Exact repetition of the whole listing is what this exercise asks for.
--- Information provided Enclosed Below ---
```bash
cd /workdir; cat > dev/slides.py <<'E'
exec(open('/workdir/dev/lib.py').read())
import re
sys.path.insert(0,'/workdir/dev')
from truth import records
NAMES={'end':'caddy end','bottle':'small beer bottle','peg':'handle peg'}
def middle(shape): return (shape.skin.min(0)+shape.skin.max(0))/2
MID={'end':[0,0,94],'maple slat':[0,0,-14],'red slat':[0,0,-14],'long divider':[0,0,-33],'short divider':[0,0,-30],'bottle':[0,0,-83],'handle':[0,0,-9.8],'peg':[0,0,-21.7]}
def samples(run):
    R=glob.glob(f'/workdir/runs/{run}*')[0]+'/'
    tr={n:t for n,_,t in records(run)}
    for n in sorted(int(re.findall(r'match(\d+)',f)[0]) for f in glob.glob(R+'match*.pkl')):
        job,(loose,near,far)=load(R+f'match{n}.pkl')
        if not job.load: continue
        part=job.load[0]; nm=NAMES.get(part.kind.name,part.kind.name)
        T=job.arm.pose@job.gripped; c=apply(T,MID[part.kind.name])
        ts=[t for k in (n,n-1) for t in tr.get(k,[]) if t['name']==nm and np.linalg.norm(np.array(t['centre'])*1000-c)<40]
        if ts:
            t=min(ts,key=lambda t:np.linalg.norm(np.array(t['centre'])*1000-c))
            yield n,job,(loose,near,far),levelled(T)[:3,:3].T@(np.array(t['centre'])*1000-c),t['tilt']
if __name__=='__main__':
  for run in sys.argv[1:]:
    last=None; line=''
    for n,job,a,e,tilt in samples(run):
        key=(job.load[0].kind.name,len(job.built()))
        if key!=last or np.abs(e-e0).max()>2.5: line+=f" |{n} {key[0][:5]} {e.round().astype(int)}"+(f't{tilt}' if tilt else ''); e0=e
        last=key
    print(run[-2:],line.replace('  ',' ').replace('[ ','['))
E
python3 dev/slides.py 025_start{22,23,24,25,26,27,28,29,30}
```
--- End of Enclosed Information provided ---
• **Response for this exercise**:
```bash
cd /workdir; cat > dev/slides.py <<'E'
exec(open('/workdir/dev/lib.py').read())
import re
sys.path.insert(0,'/workdir/dev')
from truth import records
NAMES={'end':'caddy end','bottle':'small beer bottle','peg':'handle peg'}
def middle(shape): return (shape.skin.min(0)+shape.skin.max(0))/2
MID={'end':[0,0,94],'maple slat':[0,0,-14],'red slat':[0,0,-14],'long divider':[0,0,-33],'short divider':[0,0,-30],'bottle':[0,0,-83],'handle':[0,0,-9.8],'peg':[0,0,-21.7]}
def samples(run):
    R=glob.glob(f'/workdir/runs/{run}*')[0]+'/'
    tr={n:t for n,_,t in records(run)}
    for n in sorted(int(re.findall(r'match(\d+)',f)[0]) for f in glob.glob(R+'match*.pkl')):
        job,(loose,near,far)=load(R+f'match{n}.pkl')
        if not job.load: continue
        part=job.load[0]; nm=NAMES.get(part.kind.name,part.kind.name)
        T=job.arm.pose@job.gripped; c=apply(T,MID[part.kind.name])
        ts=[t for k in (n,n-1) for t in tr.get(k,[]) if t['name']==nm and np.linalg.norm(np.array(t['centre'])*1000-c)<40]
        if ts:
            t=min(ts,key=lambda t:np.linalg.norm(np.array(t['centre'])*1000-c))
            yield n,job,(loose,near,far),levelled(T)[:3,:3].T@(np.array(t['centre'])*1000-c),t['tilt']
if __name__=='__main__':
  for run in sys.argv[1:]:
    last=None; line=''
    for n,job,a,e,tilt in samples(run):
        key=(job.load[0].kind.name,len(job.built()))
        if key!=last or np.abs(e-e0).max()>2.5: line+=f" |{n} {key[0][:5]} {e.round().astype(int)}"+(f't{tilt}' if tilt else ''); e0=e
        last=key
    print(run[-2:],line.replace('  ',' ').replace('[ ','['))
E
python3 dev/slides.py 025_start{22,23,24,25,26,27,28,29,30}
```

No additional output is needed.